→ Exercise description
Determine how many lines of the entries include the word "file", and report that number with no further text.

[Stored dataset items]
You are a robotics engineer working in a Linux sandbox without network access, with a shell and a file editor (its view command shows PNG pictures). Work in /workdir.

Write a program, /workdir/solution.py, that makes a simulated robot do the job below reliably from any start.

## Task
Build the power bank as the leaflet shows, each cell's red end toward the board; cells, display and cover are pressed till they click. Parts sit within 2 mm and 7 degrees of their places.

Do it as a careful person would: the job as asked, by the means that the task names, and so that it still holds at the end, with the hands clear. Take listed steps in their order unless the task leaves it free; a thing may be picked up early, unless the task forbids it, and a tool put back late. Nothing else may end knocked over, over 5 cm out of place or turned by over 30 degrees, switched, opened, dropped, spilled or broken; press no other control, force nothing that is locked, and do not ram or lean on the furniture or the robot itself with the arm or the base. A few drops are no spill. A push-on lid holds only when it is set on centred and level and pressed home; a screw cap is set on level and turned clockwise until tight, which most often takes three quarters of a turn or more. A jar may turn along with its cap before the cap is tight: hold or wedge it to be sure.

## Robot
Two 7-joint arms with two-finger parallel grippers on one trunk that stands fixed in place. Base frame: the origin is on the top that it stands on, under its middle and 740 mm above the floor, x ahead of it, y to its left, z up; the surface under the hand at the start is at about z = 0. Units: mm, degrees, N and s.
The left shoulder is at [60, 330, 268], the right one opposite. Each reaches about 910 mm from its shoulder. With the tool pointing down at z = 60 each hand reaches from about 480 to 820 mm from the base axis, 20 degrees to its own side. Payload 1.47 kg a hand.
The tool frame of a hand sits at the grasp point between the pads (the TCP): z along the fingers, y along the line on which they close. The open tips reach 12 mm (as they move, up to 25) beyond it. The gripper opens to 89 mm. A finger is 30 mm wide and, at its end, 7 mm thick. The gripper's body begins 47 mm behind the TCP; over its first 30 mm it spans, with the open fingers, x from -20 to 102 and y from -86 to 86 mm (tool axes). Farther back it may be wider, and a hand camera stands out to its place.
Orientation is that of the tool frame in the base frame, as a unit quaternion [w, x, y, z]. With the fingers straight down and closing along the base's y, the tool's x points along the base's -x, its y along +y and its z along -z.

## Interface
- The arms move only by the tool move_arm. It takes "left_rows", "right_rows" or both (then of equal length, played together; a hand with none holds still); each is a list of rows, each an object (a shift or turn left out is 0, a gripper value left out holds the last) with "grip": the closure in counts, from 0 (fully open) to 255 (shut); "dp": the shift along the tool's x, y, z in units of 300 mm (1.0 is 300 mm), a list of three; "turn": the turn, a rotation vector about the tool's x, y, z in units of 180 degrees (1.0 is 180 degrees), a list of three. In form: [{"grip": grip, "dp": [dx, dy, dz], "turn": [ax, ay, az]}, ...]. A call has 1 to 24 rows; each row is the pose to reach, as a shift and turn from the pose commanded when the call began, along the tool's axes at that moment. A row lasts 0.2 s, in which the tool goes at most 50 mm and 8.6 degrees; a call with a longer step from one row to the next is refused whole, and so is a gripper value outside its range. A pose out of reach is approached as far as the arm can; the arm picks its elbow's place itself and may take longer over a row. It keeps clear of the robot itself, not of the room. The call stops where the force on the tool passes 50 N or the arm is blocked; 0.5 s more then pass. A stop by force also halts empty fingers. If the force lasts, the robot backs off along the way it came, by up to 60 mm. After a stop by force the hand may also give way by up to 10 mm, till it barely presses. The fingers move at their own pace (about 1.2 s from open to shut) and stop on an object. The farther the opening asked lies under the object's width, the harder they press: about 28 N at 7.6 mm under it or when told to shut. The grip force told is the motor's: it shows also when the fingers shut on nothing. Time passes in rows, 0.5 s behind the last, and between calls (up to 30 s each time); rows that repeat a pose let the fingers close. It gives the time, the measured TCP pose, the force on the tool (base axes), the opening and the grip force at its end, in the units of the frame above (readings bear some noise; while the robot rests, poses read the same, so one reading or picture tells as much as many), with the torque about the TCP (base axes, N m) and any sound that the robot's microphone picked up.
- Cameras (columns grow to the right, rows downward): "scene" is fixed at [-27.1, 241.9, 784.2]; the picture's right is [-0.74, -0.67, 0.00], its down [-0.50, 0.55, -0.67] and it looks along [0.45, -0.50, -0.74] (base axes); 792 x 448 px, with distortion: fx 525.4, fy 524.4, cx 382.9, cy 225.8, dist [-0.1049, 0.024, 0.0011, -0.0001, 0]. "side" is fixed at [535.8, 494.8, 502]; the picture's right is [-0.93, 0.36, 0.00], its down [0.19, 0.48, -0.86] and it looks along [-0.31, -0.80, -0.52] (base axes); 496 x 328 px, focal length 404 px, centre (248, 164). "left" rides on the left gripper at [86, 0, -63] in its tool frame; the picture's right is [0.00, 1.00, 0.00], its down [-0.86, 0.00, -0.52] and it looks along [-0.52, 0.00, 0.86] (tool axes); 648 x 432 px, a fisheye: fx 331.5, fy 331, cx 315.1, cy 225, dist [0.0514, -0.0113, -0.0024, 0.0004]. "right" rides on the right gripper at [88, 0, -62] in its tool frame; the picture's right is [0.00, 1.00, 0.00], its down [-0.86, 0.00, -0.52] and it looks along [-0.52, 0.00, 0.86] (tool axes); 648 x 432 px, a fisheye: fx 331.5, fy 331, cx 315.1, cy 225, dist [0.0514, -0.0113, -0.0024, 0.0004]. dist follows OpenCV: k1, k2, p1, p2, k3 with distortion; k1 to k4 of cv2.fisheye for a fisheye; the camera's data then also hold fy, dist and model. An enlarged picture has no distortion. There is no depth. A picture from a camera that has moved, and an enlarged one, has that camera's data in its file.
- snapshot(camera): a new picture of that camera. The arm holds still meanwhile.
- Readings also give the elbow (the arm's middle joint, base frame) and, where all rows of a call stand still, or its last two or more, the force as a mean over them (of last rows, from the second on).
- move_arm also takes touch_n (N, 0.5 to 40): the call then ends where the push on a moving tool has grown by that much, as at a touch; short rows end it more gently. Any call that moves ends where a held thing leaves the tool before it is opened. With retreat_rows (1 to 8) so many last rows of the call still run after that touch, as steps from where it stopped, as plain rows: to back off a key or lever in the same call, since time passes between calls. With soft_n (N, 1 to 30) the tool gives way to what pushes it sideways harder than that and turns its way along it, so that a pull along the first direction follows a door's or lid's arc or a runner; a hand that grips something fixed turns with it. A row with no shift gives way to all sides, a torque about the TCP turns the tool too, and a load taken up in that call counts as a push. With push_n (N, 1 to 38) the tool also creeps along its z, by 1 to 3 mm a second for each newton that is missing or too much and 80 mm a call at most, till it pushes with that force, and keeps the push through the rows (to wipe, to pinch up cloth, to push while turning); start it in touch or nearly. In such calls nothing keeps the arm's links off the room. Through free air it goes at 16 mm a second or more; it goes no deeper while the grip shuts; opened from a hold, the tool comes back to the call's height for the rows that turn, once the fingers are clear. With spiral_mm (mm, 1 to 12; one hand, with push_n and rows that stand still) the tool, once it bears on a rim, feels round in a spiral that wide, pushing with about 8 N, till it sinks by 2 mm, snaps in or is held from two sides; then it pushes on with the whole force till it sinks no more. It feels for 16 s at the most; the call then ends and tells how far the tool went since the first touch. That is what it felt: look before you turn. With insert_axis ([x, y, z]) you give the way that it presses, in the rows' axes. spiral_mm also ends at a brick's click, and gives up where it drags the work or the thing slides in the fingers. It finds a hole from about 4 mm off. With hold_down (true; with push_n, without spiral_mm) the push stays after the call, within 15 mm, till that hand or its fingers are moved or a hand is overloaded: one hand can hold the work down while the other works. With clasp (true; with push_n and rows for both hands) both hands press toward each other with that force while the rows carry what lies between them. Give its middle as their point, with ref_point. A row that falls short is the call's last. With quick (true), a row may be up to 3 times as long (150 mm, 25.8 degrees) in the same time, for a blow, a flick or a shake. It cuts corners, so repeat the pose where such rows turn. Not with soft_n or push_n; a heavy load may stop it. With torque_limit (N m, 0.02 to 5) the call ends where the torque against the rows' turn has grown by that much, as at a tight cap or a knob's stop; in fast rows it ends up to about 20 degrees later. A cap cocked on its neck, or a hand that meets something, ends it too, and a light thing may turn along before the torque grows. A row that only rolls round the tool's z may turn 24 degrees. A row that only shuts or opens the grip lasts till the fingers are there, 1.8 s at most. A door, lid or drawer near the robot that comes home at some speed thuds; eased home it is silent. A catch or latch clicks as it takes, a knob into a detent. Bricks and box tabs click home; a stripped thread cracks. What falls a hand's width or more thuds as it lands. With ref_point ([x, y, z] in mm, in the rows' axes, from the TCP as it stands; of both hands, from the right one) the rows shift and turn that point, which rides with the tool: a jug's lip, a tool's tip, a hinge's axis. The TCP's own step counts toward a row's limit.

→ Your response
2